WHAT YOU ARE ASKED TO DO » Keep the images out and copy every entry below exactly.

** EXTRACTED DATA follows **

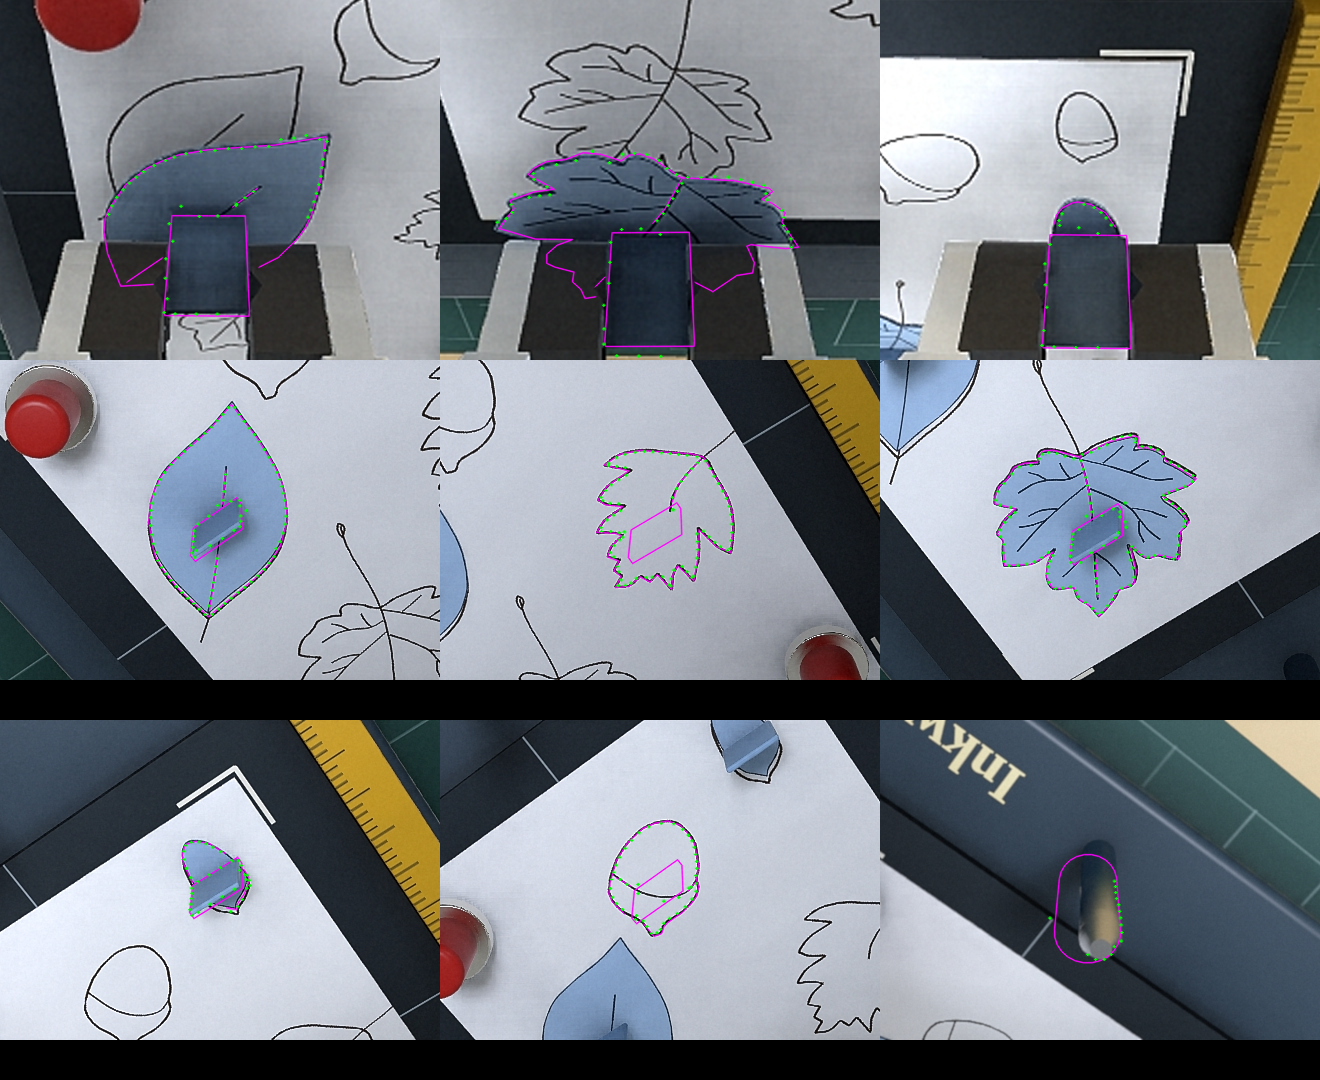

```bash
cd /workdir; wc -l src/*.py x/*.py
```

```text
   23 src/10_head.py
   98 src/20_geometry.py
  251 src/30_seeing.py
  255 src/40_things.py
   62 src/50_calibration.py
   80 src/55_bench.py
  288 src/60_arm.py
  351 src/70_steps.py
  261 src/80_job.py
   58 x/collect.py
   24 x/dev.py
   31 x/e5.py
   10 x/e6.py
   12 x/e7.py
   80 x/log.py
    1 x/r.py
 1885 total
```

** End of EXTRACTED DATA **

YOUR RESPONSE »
```bash
cd /workdir; wc -l src/*.py x/*.py
```

```text
   23 src/10_head.py
   98 src/20_geometry.py
  251 src/30_seeing.py
  255 src/40_things.py
   62 src/50_calibration.py
   80 src/55_bench.py
  288 src/60_arm.py
  351 src/70_steps.py
  261 src/80_job.py
   58 x/collect.py
   24 x/dev.py
   31 x/e5.py
   10 x/e6.py
   12 x/e7.py
   80 x/log.py
    1 x/r.py
 1885 total
```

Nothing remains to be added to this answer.